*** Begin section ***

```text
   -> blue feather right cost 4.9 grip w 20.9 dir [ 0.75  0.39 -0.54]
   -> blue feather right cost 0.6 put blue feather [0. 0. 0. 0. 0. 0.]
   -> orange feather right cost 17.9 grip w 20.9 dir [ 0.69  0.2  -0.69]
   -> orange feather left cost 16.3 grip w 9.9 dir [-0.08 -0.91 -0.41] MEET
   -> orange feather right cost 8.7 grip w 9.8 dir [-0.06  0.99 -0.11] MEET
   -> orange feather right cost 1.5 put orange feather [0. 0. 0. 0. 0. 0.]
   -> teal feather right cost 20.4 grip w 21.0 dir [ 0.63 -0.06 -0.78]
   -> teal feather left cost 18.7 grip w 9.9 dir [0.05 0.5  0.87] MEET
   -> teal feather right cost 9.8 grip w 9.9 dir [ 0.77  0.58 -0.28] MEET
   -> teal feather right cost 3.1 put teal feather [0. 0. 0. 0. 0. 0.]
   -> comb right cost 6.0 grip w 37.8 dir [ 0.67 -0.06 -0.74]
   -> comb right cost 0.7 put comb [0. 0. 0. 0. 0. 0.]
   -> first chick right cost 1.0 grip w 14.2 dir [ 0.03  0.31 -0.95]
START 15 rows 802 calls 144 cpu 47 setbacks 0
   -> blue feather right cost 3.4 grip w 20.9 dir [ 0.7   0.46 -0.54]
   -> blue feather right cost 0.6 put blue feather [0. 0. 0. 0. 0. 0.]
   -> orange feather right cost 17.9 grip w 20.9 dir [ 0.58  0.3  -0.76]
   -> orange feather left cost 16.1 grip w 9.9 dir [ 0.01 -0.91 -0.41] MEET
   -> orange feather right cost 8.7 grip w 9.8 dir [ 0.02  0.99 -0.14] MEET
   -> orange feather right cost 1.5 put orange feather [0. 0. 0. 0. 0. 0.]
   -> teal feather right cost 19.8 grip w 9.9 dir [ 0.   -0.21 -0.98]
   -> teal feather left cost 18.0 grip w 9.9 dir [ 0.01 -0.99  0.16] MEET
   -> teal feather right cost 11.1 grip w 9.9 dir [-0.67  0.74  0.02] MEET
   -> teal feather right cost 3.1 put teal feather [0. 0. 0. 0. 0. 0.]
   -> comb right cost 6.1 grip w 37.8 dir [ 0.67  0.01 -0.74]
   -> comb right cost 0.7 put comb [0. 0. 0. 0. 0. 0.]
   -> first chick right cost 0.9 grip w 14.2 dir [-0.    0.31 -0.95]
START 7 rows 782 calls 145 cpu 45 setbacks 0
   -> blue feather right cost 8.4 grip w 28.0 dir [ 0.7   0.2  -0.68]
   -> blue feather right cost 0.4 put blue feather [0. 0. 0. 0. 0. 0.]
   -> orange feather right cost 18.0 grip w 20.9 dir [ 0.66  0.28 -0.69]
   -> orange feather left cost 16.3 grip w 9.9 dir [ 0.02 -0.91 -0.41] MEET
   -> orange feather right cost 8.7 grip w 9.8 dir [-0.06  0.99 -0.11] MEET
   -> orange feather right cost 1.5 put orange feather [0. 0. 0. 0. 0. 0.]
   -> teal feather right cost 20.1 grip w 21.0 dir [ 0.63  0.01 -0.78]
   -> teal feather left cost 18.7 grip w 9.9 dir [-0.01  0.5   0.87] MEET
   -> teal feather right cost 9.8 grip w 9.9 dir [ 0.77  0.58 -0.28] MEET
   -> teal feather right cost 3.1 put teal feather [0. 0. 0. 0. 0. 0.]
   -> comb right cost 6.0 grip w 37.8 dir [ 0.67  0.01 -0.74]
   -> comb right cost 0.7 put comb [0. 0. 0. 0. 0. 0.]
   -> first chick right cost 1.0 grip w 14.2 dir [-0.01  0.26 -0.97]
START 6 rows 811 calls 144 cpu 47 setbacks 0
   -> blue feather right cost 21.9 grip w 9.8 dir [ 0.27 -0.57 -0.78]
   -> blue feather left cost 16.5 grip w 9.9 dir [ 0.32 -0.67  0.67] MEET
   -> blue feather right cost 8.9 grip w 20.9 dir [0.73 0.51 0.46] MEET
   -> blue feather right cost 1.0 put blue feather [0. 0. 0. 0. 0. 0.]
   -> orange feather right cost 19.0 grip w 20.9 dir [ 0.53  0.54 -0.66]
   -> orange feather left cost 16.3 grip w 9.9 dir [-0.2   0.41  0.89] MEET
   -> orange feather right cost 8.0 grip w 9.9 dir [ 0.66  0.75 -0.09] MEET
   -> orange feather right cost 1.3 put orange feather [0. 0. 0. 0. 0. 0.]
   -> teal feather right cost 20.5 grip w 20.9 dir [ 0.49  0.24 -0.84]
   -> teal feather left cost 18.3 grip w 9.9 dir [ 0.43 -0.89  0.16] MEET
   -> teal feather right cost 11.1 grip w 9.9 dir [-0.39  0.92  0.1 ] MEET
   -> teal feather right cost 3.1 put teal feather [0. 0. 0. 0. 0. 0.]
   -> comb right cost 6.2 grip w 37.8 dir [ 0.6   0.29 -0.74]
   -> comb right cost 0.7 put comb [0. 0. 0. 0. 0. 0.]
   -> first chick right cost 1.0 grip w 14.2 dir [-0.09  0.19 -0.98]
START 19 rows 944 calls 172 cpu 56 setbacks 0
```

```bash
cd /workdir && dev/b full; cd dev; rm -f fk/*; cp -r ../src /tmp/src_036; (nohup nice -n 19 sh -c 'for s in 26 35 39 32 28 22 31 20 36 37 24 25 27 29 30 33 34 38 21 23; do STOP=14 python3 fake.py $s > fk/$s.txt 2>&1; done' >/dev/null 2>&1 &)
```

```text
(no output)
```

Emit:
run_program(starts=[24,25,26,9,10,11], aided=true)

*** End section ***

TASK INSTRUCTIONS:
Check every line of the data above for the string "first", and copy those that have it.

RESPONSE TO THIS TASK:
   -> first chick right cost 1.0 grip w 14.2 dir [ 0.03  0.31 -0.95]
   -> first chick right cost 0.9 grip w 14.2 dir [-0.    0.31 -0.95]
   -> first chick right cost 1.0 grip w 14.2 dir [-0.01  0.26 -0.97]
   -> first chick right cost 1.0 grip w 14.2 dir [-0.09  0.19 -0.98]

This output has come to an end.